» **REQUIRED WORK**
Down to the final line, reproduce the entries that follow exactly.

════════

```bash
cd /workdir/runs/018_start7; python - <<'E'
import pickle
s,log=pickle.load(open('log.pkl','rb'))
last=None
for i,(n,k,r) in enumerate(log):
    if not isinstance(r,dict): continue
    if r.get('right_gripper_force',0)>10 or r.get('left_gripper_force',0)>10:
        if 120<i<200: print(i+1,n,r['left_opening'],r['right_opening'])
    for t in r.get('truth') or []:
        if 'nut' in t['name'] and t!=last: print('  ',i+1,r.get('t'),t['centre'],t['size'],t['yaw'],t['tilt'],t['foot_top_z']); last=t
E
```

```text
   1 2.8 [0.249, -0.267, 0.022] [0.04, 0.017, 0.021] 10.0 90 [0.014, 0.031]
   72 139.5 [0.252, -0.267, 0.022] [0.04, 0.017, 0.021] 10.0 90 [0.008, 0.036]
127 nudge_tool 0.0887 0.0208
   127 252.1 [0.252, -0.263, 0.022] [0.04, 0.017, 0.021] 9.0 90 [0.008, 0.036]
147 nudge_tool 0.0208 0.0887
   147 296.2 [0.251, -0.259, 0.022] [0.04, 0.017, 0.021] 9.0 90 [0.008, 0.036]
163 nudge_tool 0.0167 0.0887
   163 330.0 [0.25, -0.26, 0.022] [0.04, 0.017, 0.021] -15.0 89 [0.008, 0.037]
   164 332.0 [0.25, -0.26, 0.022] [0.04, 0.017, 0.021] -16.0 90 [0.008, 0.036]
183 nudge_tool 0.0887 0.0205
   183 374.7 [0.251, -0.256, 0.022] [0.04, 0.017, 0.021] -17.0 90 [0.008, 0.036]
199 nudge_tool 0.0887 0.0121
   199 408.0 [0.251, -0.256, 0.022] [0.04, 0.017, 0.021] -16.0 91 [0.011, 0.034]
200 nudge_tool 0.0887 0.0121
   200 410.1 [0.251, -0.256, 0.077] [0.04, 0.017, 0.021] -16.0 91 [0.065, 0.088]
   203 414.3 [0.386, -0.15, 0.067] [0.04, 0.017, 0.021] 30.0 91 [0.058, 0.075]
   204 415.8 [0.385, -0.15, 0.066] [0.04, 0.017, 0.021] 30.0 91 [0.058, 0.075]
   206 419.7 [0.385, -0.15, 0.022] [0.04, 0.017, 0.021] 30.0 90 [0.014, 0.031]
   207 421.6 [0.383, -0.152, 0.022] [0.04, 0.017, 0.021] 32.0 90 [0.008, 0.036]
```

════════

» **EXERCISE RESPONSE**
```bash
cd /workdir/runs/018_start7; python - <<'E'
import pickle
s,log=pickle.load(open('log.pkl','rb'))
last=None
for i,(n,k,r) in enumerate(log):
    if not isinstance(r,dict): continue
    if r.get('right_gripper_force',0)>10 or r.get('left_gripper_force',0)>10:
        if 120<i<200: print(i+1,n,r['left_opening'],r['right_opening'])
    for t in r.get('truth') or []:
        if 'nut' in t['name'] and t!=last: print('  ',i+1,r.get('t'),t['centre'],t['size'],t['yaw'],t['tilt'],t['foot_top_z']); last=t
E
```

```text
   1 2.8 [0.249, -0.267, 0.022] [0.04, 0.017, 0.021] 10.0 90 [0.014, 0.031]
   72 139.5 [0.252, -0.267, 0.022] [0.04, 0.017, 0.021] 10.0 90 [0.008, 0.036]
127 nudge_tool 0.0887 0.0208
   127 252.1 [0.252, -0.263, 0.022] [0.04, 0.017, 0.021] 9.0 90 [0.008, 0.036]
147 nudge_tool 0.0208 0.0887
   147 296.2 [0.251, -0.259, 0.022] [0.04, 0.017, 0.021] 9.0 90 [0.008, 0.036]
163 nudge_tool 0.0167 0.0887
   163 330.0 [0.25, -0.26, 0.022] [0.04, 0.017, 0.021] -15.0 89 [0.008, 0.037]
   164 332.0 [0.25, -0.26, 0.022] [0.04, 0.017, 0.021] -16.0 90 [0.008, 0.036]
183 nudge_tool 0.0887 0.0205
   183 374.7 [0.251, -0.256, 0.022] [0.04, 0.017, 0.021] -17.0 90 [0.008, 0.036]
199 nudge_tool 0.0887 0.0121
   199 408.0 [0.251, -0.256, 0.022] [0.04, 0.017, 0.021] -16.0 91 [0.011, 0.034]
200 nudge_tool 0.0887 0.0121
   200 410.1 [0.251, -0.256, 0.077] [0.04, 0.017, 0.021] -16.0 91 [0.065, 0.088]
   203 414.3 [0.386, -0.15, 0.067] [0.04, 0.017, 0.021] 30.0 91 [0.058, 0.075]
   204 415.8 [0.385, -0.15, 0.066] [0.04, 0.017, 0.021] 30.0 91 [0.058, 0.075]
   206 419.7 [0.385, -0.15, 0.022] [0.04, 0.017, 0.021] 30.0 90 [0.014, 0.031]
   207 421.6 [0.383, -0.152, 0.022] [0.04, 0.017, 0.021] 32.0 90 [0.008, 0.036]
```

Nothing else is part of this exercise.